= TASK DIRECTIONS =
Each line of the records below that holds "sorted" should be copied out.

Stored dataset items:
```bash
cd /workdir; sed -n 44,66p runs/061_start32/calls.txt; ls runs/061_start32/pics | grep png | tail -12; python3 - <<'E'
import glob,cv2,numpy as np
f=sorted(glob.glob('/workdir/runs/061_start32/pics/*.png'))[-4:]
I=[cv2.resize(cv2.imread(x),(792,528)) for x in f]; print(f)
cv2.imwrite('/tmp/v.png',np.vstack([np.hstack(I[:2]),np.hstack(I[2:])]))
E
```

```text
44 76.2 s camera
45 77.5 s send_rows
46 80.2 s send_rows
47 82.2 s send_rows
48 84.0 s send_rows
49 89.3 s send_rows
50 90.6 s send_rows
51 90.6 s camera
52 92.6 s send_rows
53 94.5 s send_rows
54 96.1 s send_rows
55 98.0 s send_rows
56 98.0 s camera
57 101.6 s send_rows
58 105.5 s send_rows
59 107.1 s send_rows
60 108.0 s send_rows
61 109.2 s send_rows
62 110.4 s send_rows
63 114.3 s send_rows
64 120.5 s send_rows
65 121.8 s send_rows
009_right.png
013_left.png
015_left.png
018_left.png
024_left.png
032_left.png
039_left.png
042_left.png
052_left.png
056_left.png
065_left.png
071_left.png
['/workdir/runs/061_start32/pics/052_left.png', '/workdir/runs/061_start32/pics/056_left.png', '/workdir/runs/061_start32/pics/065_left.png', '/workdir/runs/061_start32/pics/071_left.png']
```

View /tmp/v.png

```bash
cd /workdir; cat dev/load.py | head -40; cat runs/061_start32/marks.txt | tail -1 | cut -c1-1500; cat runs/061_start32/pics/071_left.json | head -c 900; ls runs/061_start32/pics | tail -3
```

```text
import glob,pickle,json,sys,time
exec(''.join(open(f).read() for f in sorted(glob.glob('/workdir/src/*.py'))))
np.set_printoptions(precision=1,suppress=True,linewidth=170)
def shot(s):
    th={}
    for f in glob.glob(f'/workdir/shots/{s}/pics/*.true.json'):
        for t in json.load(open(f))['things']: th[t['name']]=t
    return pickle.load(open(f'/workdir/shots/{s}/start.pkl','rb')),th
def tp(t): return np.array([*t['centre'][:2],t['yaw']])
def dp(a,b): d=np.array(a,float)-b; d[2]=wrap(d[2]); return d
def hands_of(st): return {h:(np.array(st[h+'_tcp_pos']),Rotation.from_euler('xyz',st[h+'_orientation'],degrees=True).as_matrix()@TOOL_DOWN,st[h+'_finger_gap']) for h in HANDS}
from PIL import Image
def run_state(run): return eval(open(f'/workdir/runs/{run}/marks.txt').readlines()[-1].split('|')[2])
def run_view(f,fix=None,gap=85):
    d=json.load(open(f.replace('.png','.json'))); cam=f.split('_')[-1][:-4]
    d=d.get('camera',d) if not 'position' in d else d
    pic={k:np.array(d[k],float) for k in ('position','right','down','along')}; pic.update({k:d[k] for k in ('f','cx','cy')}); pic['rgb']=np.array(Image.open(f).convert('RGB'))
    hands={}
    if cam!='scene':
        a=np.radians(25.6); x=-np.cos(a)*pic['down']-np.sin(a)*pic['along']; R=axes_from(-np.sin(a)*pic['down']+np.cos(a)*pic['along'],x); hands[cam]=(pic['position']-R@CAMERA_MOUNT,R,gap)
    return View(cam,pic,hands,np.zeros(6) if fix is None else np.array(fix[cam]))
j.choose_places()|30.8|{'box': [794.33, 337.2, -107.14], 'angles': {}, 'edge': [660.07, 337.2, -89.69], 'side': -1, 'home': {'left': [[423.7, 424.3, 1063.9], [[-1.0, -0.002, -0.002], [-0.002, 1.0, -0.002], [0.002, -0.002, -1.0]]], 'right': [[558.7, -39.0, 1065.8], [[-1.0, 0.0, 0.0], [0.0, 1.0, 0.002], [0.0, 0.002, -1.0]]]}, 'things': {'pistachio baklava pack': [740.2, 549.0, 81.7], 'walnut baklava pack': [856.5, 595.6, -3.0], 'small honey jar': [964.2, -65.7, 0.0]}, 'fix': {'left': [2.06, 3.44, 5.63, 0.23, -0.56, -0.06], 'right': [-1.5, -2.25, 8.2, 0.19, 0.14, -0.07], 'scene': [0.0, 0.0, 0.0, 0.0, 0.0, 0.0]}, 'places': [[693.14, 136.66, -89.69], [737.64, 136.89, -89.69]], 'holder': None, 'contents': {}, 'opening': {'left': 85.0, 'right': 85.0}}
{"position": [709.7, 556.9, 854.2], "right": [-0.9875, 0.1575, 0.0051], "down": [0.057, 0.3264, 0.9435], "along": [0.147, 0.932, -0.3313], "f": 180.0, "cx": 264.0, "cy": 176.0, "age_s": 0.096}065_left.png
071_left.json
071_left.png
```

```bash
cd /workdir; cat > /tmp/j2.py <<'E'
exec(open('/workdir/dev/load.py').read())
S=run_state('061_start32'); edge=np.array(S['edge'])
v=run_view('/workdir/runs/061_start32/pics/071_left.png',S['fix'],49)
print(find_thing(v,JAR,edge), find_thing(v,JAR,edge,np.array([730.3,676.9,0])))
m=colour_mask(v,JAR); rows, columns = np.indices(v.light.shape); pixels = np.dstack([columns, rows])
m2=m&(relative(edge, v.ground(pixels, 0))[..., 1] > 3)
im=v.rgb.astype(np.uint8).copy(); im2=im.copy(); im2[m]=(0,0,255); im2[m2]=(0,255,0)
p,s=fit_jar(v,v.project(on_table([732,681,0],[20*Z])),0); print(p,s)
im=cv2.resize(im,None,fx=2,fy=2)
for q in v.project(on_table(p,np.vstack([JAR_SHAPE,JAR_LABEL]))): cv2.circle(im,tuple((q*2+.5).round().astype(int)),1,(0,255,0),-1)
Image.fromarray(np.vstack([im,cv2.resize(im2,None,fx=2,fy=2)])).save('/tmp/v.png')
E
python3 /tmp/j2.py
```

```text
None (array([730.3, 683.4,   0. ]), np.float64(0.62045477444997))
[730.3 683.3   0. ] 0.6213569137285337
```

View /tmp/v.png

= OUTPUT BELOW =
f=sorted(glob.glob('/workdir/runs/061_start32/pics/*.png'))[-4:]
exec(''.join(open(f).read() for f in sorted(glob.glob('/workdir/src/*.py'))))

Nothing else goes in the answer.